How 538's 2024 House election forecast works

Here's everything that goes into this year's model.

October 8, 2024, 7:50 PM

On Tuesday, 538 released its 2024 election forecast for the House of Representatives. The general idea behind our forecast is to combine polling data (say, on which party Americans want to control Congress) with a bunch of other quantitative and qualitative data to figure out which candidates are likely to win in each congressional district. Then we calculate how much uncertainty we have about the outcome, how that uncertainty is shared across seats, states, regions and the country as a whole, and produce a forecast of overall chamber probabilities for each party. This article explains all the different steps we take to come up with that final probability.

1. The polls

In modern elections, how people vote in congressional elections has become increasingly correlated with their presidential vote — to the point where the most important thing to get right is the national environment. National polls of the generic congressional ballot — i.e., polls that ask people what party they intend to support for Congress without asking them about specific candidates — are therefore a very important factor in our forecasting model.

Accordingly, our House forecast starts by calculating an average of generic ballot polls. To do so, we take all qualifying polls, reweight them according to the pollster rating of the responsible firm, adjust results for the way a poll was conducted, and then calculate the likeliest trendline running through the polls. The generic ballot polling average we use for this forecast is actually slightly different from the one we publish on our polls page, which calculates support for each party by combining the results of a weighted average and polynomial regression run on the polling data, with additional weights for poll recency and sample size. The forecast's average is similar to the one we use to average presidential general election polls.

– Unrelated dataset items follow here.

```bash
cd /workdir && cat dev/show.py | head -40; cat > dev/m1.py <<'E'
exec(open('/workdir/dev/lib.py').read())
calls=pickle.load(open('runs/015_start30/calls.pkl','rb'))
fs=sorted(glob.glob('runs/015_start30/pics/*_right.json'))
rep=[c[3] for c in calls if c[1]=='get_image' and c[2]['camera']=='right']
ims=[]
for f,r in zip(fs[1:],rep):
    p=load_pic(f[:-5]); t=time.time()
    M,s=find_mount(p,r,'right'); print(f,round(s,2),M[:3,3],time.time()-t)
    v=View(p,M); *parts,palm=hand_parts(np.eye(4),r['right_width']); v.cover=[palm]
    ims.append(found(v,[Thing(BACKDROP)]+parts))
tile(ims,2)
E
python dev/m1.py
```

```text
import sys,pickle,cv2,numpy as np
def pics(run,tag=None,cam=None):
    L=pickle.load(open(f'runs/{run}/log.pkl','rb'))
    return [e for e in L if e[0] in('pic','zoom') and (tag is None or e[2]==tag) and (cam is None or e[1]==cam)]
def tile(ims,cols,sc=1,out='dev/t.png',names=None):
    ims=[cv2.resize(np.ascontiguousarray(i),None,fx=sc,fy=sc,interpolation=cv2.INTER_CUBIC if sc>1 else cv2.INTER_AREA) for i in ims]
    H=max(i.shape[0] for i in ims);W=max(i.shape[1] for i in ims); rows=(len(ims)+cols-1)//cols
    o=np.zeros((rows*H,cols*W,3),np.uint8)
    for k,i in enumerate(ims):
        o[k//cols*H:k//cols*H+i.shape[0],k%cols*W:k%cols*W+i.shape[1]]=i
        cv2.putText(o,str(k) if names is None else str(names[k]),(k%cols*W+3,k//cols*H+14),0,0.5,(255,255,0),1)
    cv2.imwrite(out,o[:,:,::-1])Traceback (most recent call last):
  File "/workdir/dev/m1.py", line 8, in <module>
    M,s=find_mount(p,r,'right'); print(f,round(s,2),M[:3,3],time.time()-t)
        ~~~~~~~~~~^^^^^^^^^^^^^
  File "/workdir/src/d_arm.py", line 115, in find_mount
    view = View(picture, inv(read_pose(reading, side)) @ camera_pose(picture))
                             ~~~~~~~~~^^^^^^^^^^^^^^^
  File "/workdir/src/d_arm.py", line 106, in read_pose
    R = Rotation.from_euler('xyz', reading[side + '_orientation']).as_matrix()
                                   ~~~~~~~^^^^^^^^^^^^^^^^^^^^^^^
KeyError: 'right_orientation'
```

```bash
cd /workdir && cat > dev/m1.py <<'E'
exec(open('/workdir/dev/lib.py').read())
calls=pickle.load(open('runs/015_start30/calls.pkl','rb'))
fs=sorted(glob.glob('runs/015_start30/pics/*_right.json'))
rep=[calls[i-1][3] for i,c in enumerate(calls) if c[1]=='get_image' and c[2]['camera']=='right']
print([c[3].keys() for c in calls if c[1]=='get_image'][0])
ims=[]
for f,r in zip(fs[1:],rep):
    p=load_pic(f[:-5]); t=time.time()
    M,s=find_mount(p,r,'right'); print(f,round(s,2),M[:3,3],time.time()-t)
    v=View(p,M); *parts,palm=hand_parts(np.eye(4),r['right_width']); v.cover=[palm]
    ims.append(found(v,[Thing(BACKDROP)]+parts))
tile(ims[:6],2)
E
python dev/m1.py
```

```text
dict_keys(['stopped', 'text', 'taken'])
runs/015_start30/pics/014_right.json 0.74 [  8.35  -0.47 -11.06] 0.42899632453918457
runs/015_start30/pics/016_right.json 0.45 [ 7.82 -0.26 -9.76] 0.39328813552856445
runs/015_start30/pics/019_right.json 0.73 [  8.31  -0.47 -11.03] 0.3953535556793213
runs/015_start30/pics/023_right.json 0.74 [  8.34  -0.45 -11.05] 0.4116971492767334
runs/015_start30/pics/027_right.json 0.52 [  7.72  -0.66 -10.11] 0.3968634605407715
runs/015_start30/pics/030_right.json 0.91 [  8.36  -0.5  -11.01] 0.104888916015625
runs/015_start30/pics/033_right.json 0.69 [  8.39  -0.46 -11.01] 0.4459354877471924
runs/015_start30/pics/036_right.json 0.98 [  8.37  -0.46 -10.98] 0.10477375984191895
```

In addition to the generic ballot polling average, our forecast also incorporates polls of each House race, where available. In most districts, we do not have enough polling data to run a fancier aggregation model of polls over time (like we do for the presidency or Senate), so instead we calculate a simple weighted average of all the polls released for the district. This average gives more weight to polls conducted more recently, more weight to polls conducted by higher-rated pollsters, and less weight to polls from partisan firms or sponsored by partisan clients. We adjust partisan polls by subtracting 2 percentage points from the affiliated party and adding it to the opposition.

2. The fundamentals

Importantly, we also infer what polls would say in districts without polling. We do this by running a regression that predicts the polling averages in each House seat using a variety of non-polling factors we call the "fundamentals."

The first, and most important, fundamental is simply the partisan lean of the district. 538 calculates a district's partisan lean by taking a weighted blend of how much redder or bluer the district voted than the country as a whole in the most recent and second-most recent presidential election.

The exact weight that the most recent presidential result gets relative to the second-most recent is decided by our model based on what has best predicted districts' future partisanship in the past. For the 2024 election, partisan lean is about four parts 2020 results and one part 2016 results. This means a district that voted by 9.5 points for President Joe Biden in 2020 (thus being 5.0 points bluer than the overall nation, which voted for Biden by 4.5 points) and by 3.1 points for former Secretary of State Hillary Clinton in 2016 (thus being 1.0 point bluer than the overall nation, which voted for Clinton by 2.1 points) would have a partisan lean of D+4.2 (the average of 5.0 and 1.0 if 5.0 gets four times as much weight as 1.0). This number represents the expected vote margin in this seat in a completely neutral year — if the congressional candidates perform exactly the same as the presidential candidates over the last two cycles.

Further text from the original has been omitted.